Omega, the official timekeeper of the Games, is now using computer vision and motion sensors for events like swimming, gymnastics, and beach volleyball.
Timing of Olympic races has not always been sophisticated. On April 10, 1896, some 17 runners competed in the very first Olympic marathon. The course ran approximately 40 km, and of the athletes representing five different nations, it was a Greek water carrier, Spyridon Louis, who eventually emerged victorious, winning in two hours, 58 minutes, and 50 seconds.
How do we know this impressive statistic? The very same stopwatch set running by the judge in Marathon at the start of that historic race was then delivered ahead of the runners—by bicycle, no less—to record the momentous time as Louis crossed the finish line in Athens just shy of three hours later.
Things have, as you would expect, improved much in the last 125 years. Omega, which has provided the official timekeeping services to the Olympics since 1932, has been tasked with developing many of these advances.
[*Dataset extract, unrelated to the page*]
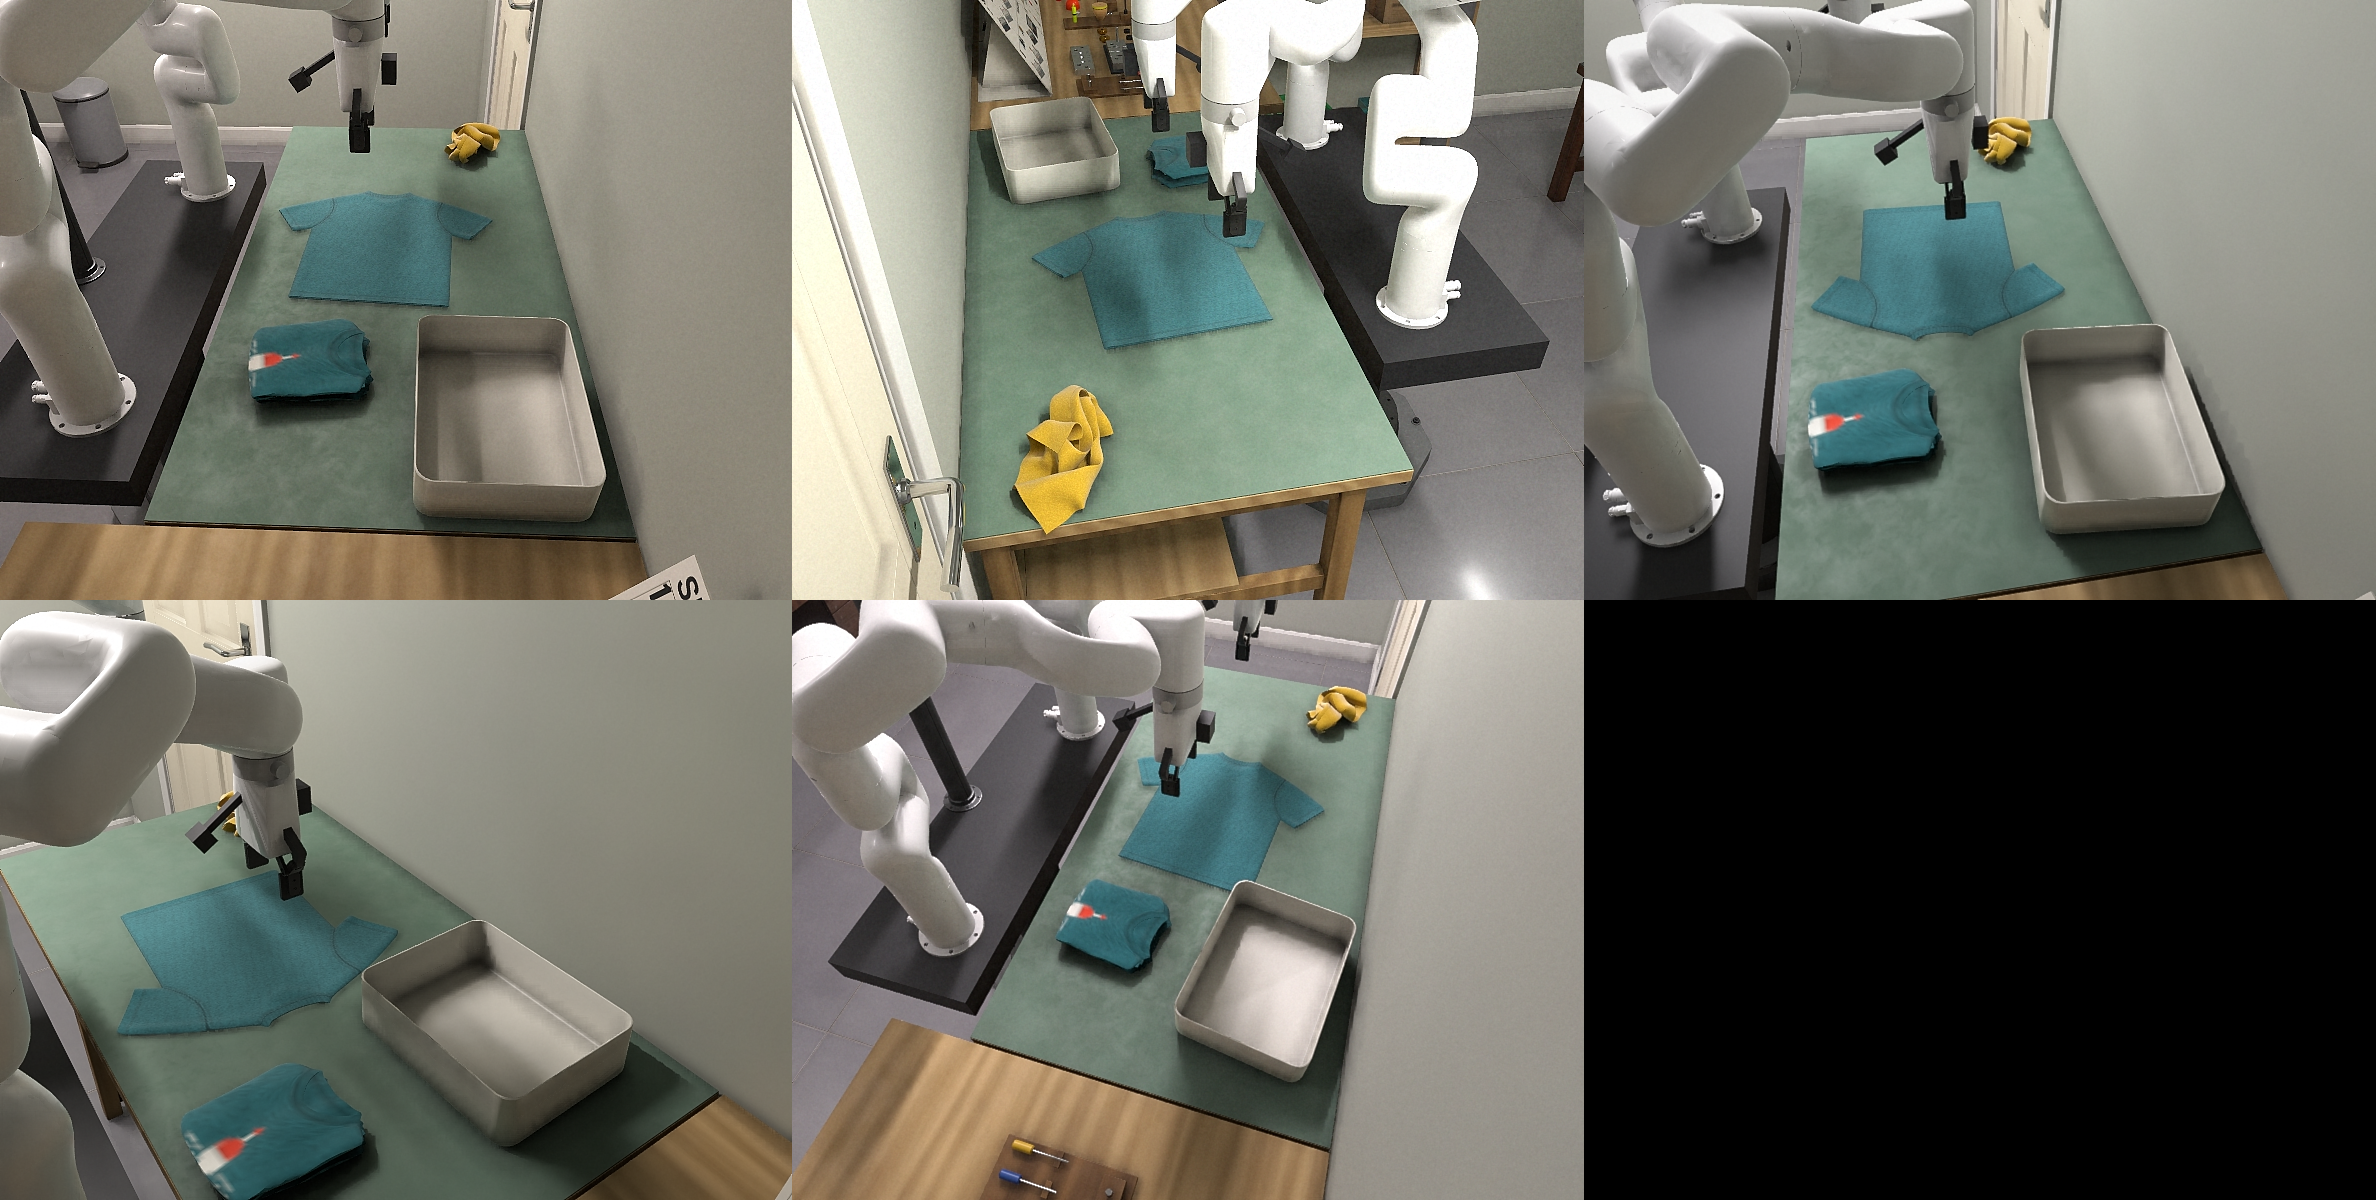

Perhaps most notable was the first photoelectric cell photo-finish camera, “Magic Eye,” introduced in 1948 in London, created as a joint effort between Omega and the British Race Finish Recording Company. Prior to this, it was the human eye married with the push of a stopwatch that was used to determine which athlete had first crossed the finish line.
The technology was, however, viewed with caution. Hand-stopping was still used for official times in 1948. It was another 20 years before the photo-finish camera’s use was widespread. In Mexico 1968, however, the Games eventually switched to being exclusively timed by electronics, with photo-finish cameras capturing 10 new world records. Though despite this technological competency, some 45 manual timekeepers were sent to Mexico just in case the hardware failed.